Sibila, O, Perea, L, Cantó, E, Shoemark, A, Cassidy, D, Smith, AH, Suarez-Cuartin, G, Rodrigo-Troyano, A, Keir, HR, Oriano, M, et al
Thorax. 2019;(9):835-842
Abstract
RATIONALE Recently a frequent exacerbator phenotype has been described in bronchiectasis, but the underlying biological mechanisms are unknown. Antimicrobial peptides (AMPs) are important in host defence against microbes but can be proinflammatory in chronic lung disease. OBJECTIVES To determine pulmonary and systemic levels of AMP and their relationship with disease severity and future risk of exacerbations in bronchiectasis. METHODS A total of 135 adults with bronchiectasis were prospectively enrolled at three European centres. Levels of cathelicidin LL-37, lactoferrin, lysozyme and secretory leucocyte protease inhibitor (SLPI) in serum and sputum were determined at baseline by ELISA. Patients were followed up for 12 months. We examined the ability of sputum AMP to predict future exacerbation risk. MEASUREMENTS AND MAIN RESULTS AMP levels were higher in sputum than in serum, suggesting local AMP release. Patients with more severe disease at baseline had dysregulation of airway AMP. Higher LL-37 and lower SLPI levels were associated with Bronchiectasis Severity Index, lower FEV1 (forced expiratory volume in 1 s) and Pseudomonas aeruginosa infection. Low SLPI levels were also associated with the exacerbation frequency at baseline.

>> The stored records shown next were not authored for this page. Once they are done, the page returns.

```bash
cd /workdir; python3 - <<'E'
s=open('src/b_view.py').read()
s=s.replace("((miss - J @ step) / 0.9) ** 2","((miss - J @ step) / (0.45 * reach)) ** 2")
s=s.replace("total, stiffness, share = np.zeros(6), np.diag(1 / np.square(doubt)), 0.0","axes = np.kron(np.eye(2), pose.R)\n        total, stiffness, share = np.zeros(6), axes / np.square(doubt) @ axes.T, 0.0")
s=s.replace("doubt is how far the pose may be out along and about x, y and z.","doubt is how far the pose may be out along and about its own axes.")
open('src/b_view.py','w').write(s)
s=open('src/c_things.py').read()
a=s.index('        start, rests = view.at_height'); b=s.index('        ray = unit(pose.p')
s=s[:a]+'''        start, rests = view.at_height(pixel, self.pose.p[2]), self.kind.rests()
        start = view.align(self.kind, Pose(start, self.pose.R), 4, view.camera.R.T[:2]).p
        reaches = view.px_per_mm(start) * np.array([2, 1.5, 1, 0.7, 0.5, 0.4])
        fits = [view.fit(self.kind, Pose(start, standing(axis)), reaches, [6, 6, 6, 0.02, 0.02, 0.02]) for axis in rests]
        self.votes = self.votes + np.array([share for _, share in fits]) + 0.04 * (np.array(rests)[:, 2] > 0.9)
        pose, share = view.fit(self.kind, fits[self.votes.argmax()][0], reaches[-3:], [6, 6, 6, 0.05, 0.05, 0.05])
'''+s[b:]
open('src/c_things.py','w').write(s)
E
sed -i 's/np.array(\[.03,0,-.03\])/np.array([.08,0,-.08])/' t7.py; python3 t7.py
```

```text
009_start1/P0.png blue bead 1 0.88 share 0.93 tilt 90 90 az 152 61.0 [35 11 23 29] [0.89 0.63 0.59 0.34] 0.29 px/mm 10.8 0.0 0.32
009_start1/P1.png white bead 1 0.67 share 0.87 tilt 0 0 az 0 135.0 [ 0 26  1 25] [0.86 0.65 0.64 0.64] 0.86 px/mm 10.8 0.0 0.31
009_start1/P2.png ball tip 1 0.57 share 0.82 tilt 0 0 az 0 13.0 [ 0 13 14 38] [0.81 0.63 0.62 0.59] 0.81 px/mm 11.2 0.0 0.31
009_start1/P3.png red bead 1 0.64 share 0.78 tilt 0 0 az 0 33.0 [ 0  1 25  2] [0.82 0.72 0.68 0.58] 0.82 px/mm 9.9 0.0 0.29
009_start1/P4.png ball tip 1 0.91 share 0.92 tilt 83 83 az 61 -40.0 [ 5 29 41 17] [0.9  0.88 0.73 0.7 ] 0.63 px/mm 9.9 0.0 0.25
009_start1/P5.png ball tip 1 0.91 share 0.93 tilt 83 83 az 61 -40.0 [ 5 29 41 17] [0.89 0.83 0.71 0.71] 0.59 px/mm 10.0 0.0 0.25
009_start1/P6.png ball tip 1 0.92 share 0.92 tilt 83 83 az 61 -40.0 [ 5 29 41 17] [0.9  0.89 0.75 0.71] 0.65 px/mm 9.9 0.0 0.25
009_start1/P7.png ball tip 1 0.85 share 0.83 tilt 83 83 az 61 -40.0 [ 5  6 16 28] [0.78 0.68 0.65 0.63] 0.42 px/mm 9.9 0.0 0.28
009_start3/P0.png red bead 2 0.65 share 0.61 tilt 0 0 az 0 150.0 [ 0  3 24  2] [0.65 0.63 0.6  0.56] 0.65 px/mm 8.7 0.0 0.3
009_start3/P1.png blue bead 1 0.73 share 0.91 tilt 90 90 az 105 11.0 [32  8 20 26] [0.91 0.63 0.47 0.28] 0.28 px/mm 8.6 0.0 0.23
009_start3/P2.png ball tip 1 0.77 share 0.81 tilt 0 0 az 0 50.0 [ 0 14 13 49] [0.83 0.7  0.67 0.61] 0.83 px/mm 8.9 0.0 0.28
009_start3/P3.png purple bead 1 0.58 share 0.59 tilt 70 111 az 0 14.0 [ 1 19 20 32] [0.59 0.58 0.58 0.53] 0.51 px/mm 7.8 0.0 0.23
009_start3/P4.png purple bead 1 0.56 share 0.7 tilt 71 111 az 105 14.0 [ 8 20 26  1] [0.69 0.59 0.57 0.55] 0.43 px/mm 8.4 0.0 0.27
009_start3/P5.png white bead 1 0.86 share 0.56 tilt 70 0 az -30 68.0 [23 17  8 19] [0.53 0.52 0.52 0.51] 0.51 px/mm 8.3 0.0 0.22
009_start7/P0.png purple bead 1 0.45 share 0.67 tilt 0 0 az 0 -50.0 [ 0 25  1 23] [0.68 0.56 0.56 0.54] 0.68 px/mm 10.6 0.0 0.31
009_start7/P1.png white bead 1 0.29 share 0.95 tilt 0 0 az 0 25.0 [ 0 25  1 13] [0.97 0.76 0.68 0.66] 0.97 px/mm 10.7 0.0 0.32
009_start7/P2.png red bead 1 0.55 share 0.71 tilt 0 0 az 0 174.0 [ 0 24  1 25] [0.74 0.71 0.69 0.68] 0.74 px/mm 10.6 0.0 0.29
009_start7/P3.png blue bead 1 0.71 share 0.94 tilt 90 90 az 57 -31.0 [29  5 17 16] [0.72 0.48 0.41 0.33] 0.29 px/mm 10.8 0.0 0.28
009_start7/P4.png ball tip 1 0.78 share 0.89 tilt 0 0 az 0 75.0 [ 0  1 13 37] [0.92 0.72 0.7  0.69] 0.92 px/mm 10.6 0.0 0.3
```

During follow-up, higher LL-37 and lower SLPI levels were associated with a shorter time to the next exacerbation, whereas LL-37 alone predicted exacerbation frequency over the next 12 months. CONCLUSIONS Patients with bronchiectasis showed dysregulated sputum AMP levels, characterised by elevated LL-37 and reduced SLPI levels in the frequent exacerbator phenotype. Elevated LL-37 and reduced SLPI levels are associated with Pseudomonas aeruginosa infection and can predict future risk of exacerbations in bronchiectasis.